Post by: Tessa James on July 10, 2016, 03:33:35 PM
As Atom notes, discussion about periods, child birth and sex are very common among women and girls and being part of those conversations we might expect to have a response, including saying nothing at all.  The latter answer doesn't do much for making better friends and reminds me of how I acted as a trans person in denial for so many years.  I tried to blend in with the guys but didn't feel like one.  When I could have told the truth I said stuff like "gee how about that hot car or those Mets or something I thought was manly or I said nothing at all.  I had fewer friends, partly because I was hiding the truth; I am not one of you guys!

To me this is the crux of going stealth or focusing on passing, or blending in so no one will know our past.  Very personal decisions I respect and sometimes a volatile conversation here.

It is my opinion that unless we have a perfect memory and a flawless presentation we may trip up and reveal our past.  We can avoid those difficult questions, deflecting and distracting as we go.  Another option is to consider being discreet but telling the truth while still sharing only as much as one is comfortable with.

I love being part of the girls club and talking about sex and reproductive health and never again want to hide who I am.  I have found that other women now trust me more and I am not seen as some predatory male.  I want those confidences to continue and believe having something to hide puts that at risk.

I recall being so elated, years ago, that I seemed to be passing and a guy was sort of hitting on me at a dinner.  As we walked to the hotel we started talking about high school traumas and I talked about going to an all boys military high school.  Game over because I told the truth or a lesson I learned about starting with the truth?

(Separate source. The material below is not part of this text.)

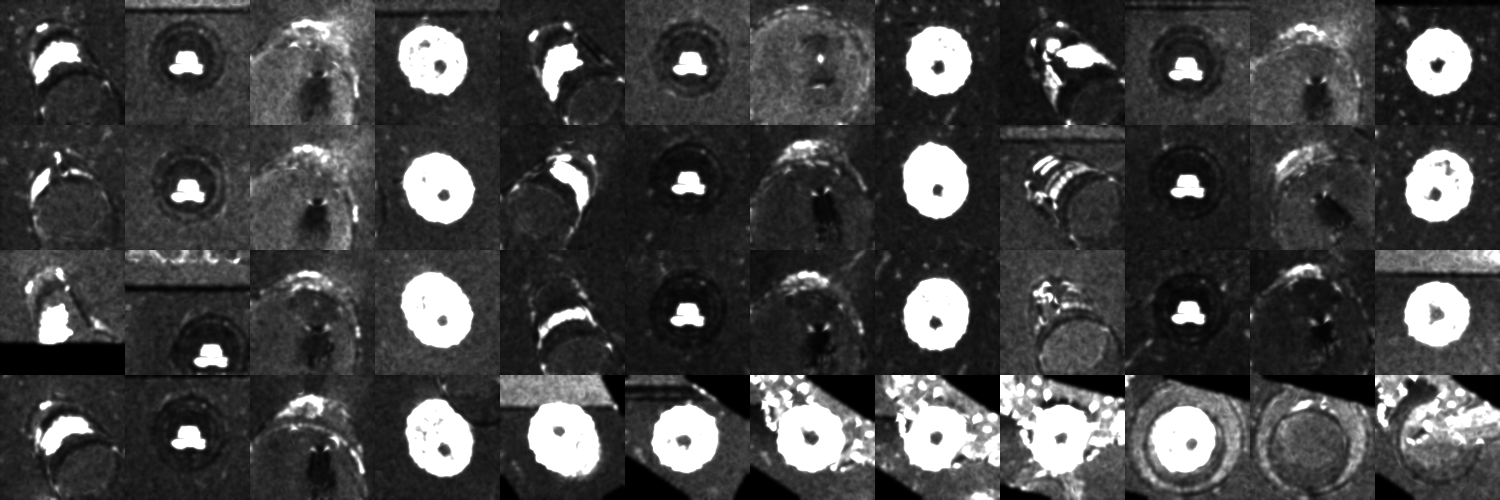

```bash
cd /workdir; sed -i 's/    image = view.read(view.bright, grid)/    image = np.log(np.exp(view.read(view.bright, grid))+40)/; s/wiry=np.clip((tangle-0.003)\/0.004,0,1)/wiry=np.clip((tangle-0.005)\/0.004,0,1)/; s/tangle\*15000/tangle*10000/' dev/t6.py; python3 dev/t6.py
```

We do have and make choices that may even be life altering.  How do we want to live?
Title: Re: When was your last period?
Post by: Lady Sarah on July 10, 2016, 07:06:54 PM
I was talking about the common medical questions doctors want to know about their female patients.

My friends and family know my status. By the way, I have never heard any of them discuss periods. They may flaunt their children, but they never discuss periods.
Title: Re: When was your last period?
Post by: Atom on July 12, 2016, 04:11:37 AM
One of my girlfriends from my younger years was rubbish at keeping track of her period - so I made sure I carried a couple of pads around in my bag just in case.

Also doubles up so strangers don't ask questions if they're seen - or if I'm asked for a spare one - presto!

I'm not usually asked this question anymore, my OH once joked that I'm already extremely moody and irritable, so they'd probably see very little difference. Much laughter from our social group but worked a charm.